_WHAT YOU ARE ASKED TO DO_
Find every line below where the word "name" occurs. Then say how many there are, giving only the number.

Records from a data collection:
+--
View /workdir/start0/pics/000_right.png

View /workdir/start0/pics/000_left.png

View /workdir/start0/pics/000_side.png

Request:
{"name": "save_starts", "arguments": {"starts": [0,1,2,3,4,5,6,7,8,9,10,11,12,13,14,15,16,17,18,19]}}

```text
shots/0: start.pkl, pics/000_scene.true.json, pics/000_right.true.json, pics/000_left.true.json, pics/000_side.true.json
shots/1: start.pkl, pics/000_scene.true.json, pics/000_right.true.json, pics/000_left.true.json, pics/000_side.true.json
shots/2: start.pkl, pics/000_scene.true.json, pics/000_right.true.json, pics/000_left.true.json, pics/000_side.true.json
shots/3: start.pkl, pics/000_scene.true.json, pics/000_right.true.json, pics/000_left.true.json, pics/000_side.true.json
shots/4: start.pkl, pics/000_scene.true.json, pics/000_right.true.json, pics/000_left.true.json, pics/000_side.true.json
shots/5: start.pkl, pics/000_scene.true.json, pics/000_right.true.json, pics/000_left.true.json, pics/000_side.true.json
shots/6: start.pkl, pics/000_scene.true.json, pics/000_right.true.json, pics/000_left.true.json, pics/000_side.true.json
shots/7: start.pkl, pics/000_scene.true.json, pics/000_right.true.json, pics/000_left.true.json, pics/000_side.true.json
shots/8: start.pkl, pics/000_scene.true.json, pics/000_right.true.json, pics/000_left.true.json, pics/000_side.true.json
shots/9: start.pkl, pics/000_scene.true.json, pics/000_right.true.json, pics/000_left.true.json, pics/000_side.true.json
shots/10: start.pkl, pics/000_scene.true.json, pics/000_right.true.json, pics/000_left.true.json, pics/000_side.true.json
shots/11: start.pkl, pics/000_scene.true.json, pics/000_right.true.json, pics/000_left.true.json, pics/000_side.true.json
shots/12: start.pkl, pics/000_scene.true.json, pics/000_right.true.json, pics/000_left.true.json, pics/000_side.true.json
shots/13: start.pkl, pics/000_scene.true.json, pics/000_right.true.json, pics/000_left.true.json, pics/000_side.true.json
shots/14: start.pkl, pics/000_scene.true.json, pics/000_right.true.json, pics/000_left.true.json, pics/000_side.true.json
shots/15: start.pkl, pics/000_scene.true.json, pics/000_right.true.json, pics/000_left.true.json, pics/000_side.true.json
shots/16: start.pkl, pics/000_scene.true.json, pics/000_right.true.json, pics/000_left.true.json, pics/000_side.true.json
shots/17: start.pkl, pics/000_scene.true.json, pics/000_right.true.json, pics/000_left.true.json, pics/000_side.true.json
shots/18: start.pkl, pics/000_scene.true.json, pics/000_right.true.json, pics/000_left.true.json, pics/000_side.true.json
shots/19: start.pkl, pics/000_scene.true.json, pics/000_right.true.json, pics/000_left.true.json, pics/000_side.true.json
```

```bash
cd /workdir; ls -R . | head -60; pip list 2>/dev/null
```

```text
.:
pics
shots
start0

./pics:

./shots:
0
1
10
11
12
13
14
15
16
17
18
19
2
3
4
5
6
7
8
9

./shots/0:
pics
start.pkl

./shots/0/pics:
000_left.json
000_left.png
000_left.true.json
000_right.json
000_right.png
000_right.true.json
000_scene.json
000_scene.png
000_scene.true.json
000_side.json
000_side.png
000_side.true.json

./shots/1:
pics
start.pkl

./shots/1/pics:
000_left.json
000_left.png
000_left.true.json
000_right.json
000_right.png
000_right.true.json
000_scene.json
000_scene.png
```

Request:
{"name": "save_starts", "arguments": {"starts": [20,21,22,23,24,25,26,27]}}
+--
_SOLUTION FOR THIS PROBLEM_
2